Prophéties 17 (Laf. 338, Sel. 370). Ce que Platon n’a pu persuader à quelque peu d’hommes choisis et si instruits, une force secrète le persuade à cent milliers d’hommes ignorants, par la vertu de peu de paroles.

Pascal insiste sur le fait que la faible diffusion du platonisme fait piètre figure à côté de la fulgurante expansion du christianisme. Voir Preuves par discours III (Laf. 447, Sel. 690) : La conversion des païens n’était réservée qu’à la grâce du Messie. Les Juifs ont été si longtemps à les combattre sans succès : tout ce qu’en ont dit Salomon et les prophètes a été inutile.

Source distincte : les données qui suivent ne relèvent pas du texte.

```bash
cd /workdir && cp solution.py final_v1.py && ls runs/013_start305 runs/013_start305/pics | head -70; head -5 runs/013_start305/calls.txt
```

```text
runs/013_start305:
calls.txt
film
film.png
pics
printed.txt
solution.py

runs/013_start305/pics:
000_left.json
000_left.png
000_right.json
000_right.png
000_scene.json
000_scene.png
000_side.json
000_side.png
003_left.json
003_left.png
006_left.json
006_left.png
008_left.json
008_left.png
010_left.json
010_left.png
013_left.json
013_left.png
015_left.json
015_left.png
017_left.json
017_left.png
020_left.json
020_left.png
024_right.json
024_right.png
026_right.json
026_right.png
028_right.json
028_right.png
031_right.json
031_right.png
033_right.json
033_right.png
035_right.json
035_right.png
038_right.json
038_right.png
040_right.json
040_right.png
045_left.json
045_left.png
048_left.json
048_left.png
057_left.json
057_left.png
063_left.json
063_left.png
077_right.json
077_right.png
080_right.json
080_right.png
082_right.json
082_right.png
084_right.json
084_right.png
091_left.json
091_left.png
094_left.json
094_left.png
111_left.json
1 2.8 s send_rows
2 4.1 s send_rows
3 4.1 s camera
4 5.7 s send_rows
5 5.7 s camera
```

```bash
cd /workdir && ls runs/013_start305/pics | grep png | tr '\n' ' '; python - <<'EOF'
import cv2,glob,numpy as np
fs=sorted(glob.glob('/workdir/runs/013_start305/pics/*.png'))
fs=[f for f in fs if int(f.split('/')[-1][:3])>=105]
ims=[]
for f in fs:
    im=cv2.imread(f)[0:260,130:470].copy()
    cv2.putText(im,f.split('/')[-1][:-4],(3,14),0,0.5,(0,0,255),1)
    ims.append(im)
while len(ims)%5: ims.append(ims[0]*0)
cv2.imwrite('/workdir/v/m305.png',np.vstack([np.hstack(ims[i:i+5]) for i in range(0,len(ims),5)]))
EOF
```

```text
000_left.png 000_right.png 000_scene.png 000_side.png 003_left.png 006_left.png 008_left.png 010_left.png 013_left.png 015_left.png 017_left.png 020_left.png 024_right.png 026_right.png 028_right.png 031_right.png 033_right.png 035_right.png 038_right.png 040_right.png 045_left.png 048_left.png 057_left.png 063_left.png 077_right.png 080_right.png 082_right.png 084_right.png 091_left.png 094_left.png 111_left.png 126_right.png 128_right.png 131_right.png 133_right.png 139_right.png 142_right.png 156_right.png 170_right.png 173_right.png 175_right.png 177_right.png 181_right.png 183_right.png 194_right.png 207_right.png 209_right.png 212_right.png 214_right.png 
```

Les sages, comme Platon et Socrate, n’ont pu le persuader.

On trouve une idée analogue chez saint François de Sales, Traité de l’amour de Dieu, I, XVII, Œuvres, Pléiade, p. 401. Les grands philosophes qui ont connu l’unité de Dieu sont Platon, Socrate, Aristote, mais aussi les Stoïciens Épictète et Sénèque. Mais ils ont « manqué de force et de courage à la bien aimer » (sc. la Divinité) : p. 401. Ils ne l’ont pas glorifiée sur toutes choses ; ils ont préféré « l’honneur et le vain repos de leurs vies à l’honneur qu’ils devaient à Dieu » : p. 401. Épictète n’a pas eu la « sainte jalousie de l’honneur de Dieu » : p. 402.

Pascal dit aussi dans l’Entretien avec M. de Sacy que le stoïcien Épictète a su se faire une très haute idée de la dignité et de la puissance de Dieu, et des devoirs que les hommes ont à son égard.

« Épictète, lui dit-il, est un des philosophes du monde qui aient mieux connu les devoirs de l’homme. Il veut avant toutes choses, qu’il regarde Dieu comme son principal objet ; qu’il soit persuadé qu’il gouverne tout avec justice ; qu’il se soumette à lui de bon cœur, et qu’il le suive volontairement en tout, comme ne faisant rien qu’avec une très grande sagesse : qu’ainsi, cette disposition arrêtera toutes les plaintes et tous les murmures, et préparera son esprit à souffrir paisiblement tous les événements les plus fâcheux. [...] Il montre aussi en mille manières ce que doit faire l’homme. Il veut qu’il soit humble, qu’il cache ses bonnes résolutions, surtout dans les commencements, et qu’il les accomplisse en secret : rien ne les ruine davantage que de les produire. Il ne se lasse point de répéter que toute l’étude et le désir de l’homme doit être de reconnaître la volonté de Dieu et de la suivre. » Cependant Pascal reproche à Épictète de n’avoir pas su échapper à une « superbe diabolique » qui contredit ce qu’il a su de Dieu.